To give you an overview of the latest news, we’ve organized the latest Syrian developments in a curated summary. .

Published on Nov. 26, 2013 Read time Approx. 2 minutes

Syria’s Women Are Targets of Abuse and Torture. The Euro Mediterranean Human Rights Network tells the BBC that more than 6,000 women have been raped since the start of the conflict, with others targeted by snipers and used as human shields.

“They are being used as privilege, not in the sense that they are favoured, but because sometimes of their relationship to opposition members or government-related members,” EMHRN spokeswoman Hayet Zeghiche told the BBC.

“The report also says the kidnapping of women has also become a strategy of exchanging prisoners and exacting revenge, and that the nature of the crimes, such as rape and gang rape, leaves many women isolated.”

Turks Worry as Sons Fight in Syria. Daren Butler reports for Reuters on young Turkish men from the city of Sanliurfa, near the border, leaving home to fight with the jihad in northern Syria.

“Abu Huseyin says he has sent dozens of people from this ancient city in southeastern Turkey to join jihadist groups in northern Syria and vows to continue helping them fulfill what he says is their duty to God,” he writes.

“Several hundred Turks are estimated to be among thousands of foreigners swelling the ranks of Islamist rebels fighting President Bashar al-Assad’s forces, generating what some politicians say is a risk that, radicalized and battle-hardened, they could one day return to stage attacks on Turkish soil.”

Over the weekend Bloomberg News looked at Islamists settling on the Turkish-Syrian border.

Friction Between Iranian, Syrian Soldiers Surfaces. Beirut’s Daily Star newspaper reports on signs of rising tension between Iranian and Syrian government forces.

“A pro-Syrian opposition website has published footage on YouTube of an Iranian Revolutionary Guard commander in Syria criticizing the callous behavior of the Assad regime’s forces toward the Syrian people,” it writes. “One clip shows commander Esmail Heydari, who was killed in an ambush in Aleppo province in August along with the filmmaker who recorded the footage, complaining of the ‘bad habits’ of Syrian troops.

“’I feel that some of the problems here [in Syria] stem from a cultural problem created by the army,’ Heydari says in the video, comparing the behavior of Syrian forces to that of the Iranian military under Iran’s former shah, who is widely reviled in the Islamic Republic and regarded as an oppressive dictator.”

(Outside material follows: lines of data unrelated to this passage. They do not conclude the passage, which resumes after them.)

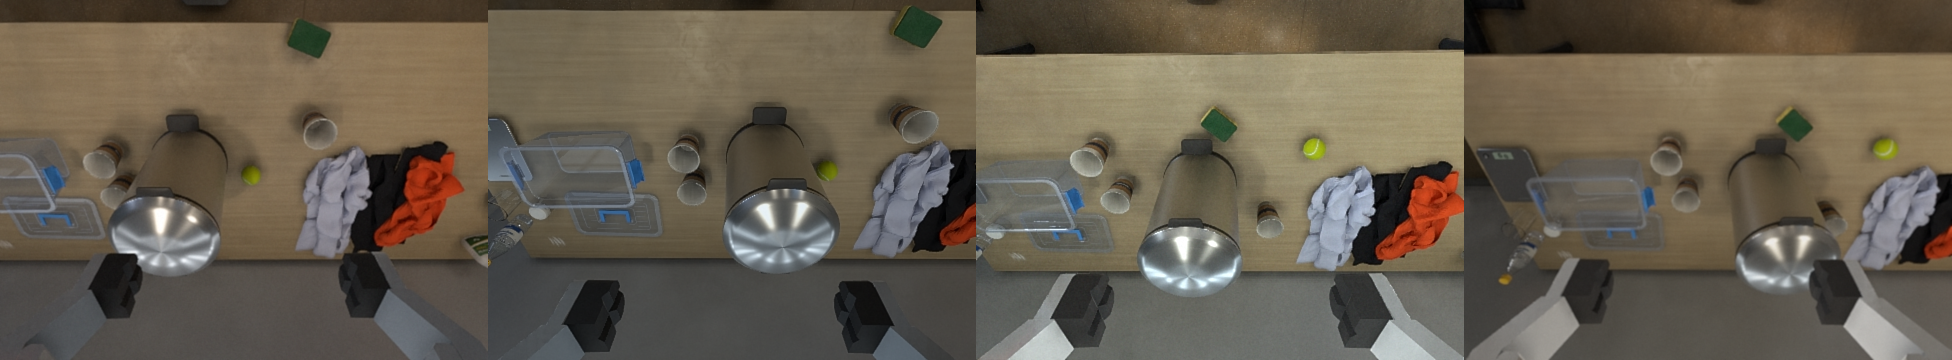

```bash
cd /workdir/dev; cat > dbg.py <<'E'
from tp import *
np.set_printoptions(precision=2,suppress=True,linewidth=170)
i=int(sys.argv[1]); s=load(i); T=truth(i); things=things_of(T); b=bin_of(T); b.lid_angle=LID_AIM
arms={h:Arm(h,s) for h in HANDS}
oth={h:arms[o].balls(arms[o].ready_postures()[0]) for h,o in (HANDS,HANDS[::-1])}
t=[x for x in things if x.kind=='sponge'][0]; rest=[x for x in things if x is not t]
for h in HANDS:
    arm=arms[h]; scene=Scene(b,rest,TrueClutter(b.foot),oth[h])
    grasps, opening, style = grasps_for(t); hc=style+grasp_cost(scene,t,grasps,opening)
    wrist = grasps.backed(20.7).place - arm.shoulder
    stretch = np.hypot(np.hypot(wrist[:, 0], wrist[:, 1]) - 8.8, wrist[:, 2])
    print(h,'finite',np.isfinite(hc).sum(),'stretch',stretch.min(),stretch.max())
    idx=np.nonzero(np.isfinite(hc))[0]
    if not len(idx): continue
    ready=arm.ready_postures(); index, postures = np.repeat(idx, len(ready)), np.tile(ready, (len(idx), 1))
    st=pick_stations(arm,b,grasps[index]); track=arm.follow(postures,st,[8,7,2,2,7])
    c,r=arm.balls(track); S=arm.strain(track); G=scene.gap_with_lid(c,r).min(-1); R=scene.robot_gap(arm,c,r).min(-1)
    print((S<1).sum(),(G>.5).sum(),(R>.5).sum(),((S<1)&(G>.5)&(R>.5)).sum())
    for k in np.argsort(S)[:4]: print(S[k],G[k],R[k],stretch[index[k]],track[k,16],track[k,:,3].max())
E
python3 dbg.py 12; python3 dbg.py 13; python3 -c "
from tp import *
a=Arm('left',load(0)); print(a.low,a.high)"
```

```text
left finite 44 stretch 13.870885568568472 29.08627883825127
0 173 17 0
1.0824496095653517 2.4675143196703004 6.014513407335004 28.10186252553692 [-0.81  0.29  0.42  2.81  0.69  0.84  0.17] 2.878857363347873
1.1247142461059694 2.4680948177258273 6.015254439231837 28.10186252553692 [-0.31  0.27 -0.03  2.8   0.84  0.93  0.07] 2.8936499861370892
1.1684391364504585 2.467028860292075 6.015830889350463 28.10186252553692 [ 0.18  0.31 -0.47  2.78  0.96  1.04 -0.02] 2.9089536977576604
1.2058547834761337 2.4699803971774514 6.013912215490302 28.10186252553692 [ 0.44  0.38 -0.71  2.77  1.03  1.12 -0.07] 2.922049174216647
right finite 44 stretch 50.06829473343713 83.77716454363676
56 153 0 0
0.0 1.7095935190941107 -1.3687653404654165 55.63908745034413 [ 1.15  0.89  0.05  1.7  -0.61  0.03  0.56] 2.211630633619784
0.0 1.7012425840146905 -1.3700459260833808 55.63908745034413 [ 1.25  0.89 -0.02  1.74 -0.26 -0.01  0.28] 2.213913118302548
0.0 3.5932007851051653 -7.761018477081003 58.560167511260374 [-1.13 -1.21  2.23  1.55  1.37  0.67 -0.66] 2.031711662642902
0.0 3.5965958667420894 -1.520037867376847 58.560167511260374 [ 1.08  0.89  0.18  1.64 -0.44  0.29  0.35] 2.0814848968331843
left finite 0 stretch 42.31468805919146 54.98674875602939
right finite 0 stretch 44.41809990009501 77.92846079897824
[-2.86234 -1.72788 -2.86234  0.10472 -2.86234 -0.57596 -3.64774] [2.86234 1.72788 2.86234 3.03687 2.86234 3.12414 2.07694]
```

Lebanon’s Cannabis Trade Booming in Shadow of Syrian War. With Lebanese forces tied up along the Syrian border, the country’s illicit marijuana industry has been left to grow and thrive.

“This year, the harvest was abundant, and the authorities have left us alone because they are otherwise occupied,” a pot grower in the eastern Bekaa region tells the AFP. “In the past, the Lebanese army would descend annually to destroy some of the illicit crop, but this year the harvest has gone untouched … All along the winding roads of the Shiite hamlet, men and women work on the crop behind half-closed curtains, and defend the industry as their only source of employment.”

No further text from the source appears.